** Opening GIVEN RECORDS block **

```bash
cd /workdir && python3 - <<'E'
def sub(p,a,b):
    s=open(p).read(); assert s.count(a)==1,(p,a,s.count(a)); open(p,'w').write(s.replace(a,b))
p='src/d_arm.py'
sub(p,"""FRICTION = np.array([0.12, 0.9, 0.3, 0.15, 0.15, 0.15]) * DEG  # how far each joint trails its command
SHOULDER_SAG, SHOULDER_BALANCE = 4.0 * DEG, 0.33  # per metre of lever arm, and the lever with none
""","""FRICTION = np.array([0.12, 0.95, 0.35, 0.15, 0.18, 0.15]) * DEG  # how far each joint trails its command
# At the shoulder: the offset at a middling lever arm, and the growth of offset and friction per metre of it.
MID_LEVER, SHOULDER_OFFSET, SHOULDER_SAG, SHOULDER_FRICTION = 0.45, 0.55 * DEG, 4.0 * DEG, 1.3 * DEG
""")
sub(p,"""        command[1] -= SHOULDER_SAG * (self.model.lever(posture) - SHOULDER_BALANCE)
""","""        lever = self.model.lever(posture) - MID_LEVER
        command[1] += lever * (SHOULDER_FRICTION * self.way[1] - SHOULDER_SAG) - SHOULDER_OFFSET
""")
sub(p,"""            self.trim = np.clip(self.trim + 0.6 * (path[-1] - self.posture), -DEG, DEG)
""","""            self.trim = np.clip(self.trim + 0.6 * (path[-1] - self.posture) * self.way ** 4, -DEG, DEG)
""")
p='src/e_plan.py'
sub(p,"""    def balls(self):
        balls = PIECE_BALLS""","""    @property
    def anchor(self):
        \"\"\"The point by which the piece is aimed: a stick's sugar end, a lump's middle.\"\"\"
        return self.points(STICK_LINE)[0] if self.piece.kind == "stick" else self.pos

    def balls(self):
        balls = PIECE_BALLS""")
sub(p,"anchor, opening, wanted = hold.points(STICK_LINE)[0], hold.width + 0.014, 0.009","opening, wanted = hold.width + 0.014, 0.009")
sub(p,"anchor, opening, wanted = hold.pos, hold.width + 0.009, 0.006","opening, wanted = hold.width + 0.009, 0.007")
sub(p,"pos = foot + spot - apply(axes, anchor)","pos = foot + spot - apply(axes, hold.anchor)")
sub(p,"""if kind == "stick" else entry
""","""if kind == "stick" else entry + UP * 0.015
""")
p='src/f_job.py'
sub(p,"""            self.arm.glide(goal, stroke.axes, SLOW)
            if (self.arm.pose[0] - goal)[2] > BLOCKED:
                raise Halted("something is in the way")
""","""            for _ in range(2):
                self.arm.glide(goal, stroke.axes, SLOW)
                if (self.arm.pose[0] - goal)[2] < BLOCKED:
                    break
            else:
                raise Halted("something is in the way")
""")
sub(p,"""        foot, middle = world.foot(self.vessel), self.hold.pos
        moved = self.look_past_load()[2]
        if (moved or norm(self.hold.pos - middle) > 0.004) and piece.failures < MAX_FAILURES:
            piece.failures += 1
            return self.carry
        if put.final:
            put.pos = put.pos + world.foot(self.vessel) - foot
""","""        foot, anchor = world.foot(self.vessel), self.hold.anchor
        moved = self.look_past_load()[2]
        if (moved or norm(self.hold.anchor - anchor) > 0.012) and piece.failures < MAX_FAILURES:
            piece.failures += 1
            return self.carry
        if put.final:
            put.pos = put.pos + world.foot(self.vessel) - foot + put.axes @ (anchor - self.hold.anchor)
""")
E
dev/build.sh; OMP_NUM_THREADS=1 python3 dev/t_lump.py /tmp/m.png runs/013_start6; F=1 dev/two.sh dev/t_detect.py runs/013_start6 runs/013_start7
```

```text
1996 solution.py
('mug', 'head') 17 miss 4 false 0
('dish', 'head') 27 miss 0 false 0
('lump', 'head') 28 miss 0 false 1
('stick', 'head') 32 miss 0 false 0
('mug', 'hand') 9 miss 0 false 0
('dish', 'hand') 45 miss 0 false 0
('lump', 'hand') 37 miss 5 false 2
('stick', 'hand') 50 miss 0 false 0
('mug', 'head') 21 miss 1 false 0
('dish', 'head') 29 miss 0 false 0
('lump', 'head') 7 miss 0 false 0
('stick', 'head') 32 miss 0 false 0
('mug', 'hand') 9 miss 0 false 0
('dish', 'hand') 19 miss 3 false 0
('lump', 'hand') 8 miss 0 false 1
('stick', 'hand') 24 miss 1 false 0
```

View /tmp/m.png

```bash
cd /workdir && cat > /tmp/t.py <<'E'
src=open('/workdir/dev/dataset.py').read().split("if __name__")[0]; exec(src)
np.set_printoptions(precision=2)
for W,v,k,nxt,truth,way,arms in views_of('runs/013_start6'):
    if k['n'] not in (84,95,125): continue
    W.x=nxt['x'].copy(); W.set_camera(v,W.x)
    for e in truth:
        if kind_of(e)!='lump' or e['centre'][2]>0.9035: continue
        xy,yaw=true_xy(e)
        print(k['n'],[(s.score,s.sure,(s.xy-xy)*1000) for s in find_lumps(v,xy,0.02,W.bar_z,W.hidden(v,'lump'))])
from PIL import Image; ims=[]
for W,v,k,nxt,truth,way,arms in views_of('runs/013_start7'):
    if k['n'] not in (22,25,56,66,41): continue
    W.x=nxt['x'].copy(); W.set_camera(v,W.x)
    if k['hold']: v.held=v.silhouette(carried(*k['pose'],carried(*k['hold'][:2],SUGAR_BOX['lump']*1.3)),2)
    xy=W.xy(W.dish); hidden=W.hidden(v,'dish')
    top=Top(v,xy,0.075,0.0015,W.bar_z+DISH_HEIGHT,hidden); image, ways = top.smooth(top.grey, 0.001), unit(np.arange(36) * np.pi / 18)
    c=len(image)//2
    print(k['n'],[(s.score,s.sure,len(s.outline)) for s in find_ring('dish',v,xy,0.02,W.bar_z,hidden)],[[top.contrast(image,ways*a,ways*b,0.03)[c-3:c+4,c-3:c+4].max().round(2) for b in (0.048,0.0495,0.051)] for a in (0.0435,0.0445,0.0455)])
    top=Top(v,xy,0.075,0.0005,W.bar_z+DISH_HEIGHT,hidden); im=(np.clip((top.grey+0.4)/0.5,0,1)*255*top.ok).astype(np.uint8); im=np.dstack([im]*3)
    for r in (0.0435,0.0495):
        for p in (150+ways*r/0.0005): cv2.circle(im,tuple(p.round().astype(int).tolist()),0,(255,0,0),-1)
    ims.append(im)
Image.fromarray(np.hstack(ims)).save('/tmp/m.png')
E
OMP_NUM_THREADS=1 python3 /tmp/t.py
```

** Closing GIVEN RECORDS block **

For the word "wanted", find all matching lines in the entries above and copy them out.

sub(p,"anchor, opening, wanted = hold.points(STICK_LINE)[0], hold.width + 0.014, 0.009","opening, wanted = hold.width + 0.014, 0.009")
sub(p,"anchor, opening, wanted = hold.pos, hold.width + 0.009, 0.006","opening, wanted = hold.width + 0.009, 0.007")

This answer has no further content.